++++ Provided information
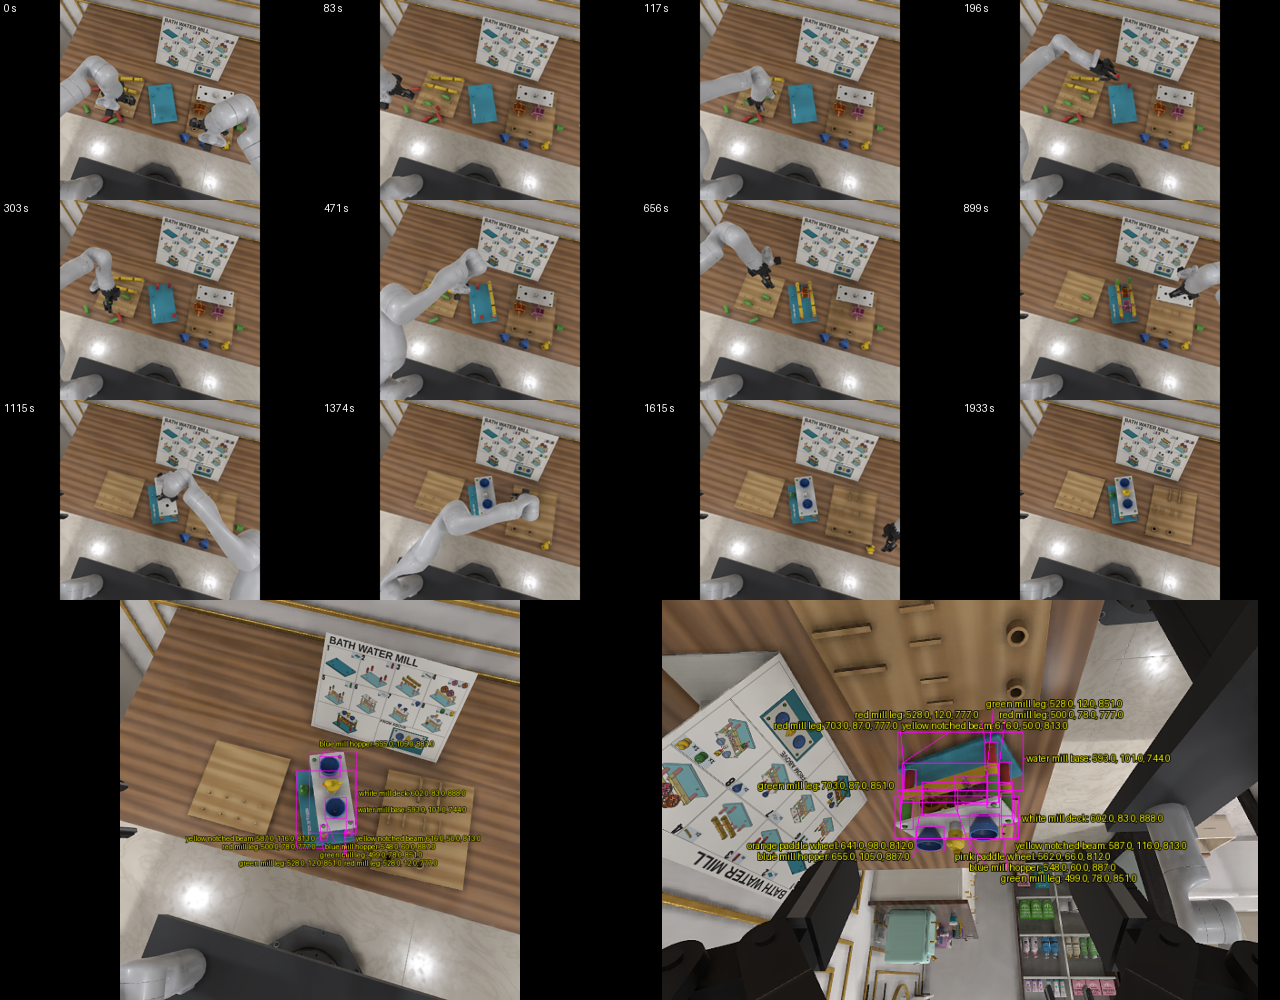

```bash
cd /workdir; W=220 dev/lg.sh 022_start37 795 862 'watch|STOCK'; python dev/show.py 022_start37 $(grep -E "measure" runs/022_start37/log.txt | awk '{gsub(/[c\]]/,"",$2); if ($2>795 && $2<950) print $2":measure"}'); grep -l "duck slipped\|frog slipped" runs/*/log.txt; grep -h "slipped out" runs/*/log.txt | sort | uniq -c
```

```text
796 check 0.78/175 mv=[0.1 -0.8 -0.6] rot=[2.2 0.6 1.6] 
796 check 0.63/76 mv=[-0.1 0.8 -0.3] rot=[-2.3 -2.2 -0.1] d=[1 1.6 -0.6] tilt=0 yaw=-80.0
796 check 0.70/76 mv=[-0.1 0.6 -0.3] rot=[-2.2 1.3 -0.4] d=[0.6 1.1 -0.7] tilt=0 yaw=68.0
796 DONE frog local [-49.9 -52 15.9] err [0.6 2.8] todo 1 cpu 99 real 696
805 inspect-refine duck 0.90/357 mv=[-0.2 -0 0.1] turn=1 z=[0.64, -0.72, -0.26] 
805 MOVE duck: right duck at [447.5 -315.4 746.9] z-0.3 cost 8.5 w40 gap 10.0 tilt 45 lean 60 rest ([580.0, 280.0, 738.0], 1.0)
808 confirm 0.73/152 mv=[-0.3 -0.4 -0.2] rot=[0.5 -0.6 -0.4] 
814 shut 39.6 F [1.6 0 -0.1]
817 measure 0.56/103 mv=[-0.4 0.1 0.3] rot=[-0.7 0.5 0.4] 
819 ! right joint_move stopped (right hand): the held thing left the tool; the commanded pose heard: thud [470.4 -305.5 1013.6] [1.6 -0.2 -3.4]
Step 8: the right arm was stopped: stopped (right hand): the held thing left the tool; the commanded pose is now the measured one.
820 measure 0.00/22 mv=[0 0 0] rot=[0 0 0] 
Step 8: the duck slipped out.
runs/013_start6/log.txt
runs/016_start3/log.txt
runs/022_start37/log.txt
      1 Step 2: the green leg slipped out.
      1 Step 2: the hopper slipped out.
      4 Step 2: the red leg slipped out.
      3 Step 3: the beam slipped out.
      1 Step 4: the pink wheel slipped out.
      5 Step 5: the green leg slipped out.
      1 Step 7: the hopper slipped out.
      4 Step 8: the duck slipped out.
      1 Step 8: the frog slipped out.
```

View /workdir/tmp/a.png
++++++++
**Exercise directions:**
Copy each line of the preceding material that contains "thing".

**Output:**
819 ! right joint_move stopped (right hand): the held thing left the tool; the commanded pose heard: thud [470.4 -305.5 1013.6] [1.6 -0.2 -3.4]
Step 8: the right arm was stopped: stopped (right hand): the held thing left the tool; the commanded pose is now the measured one.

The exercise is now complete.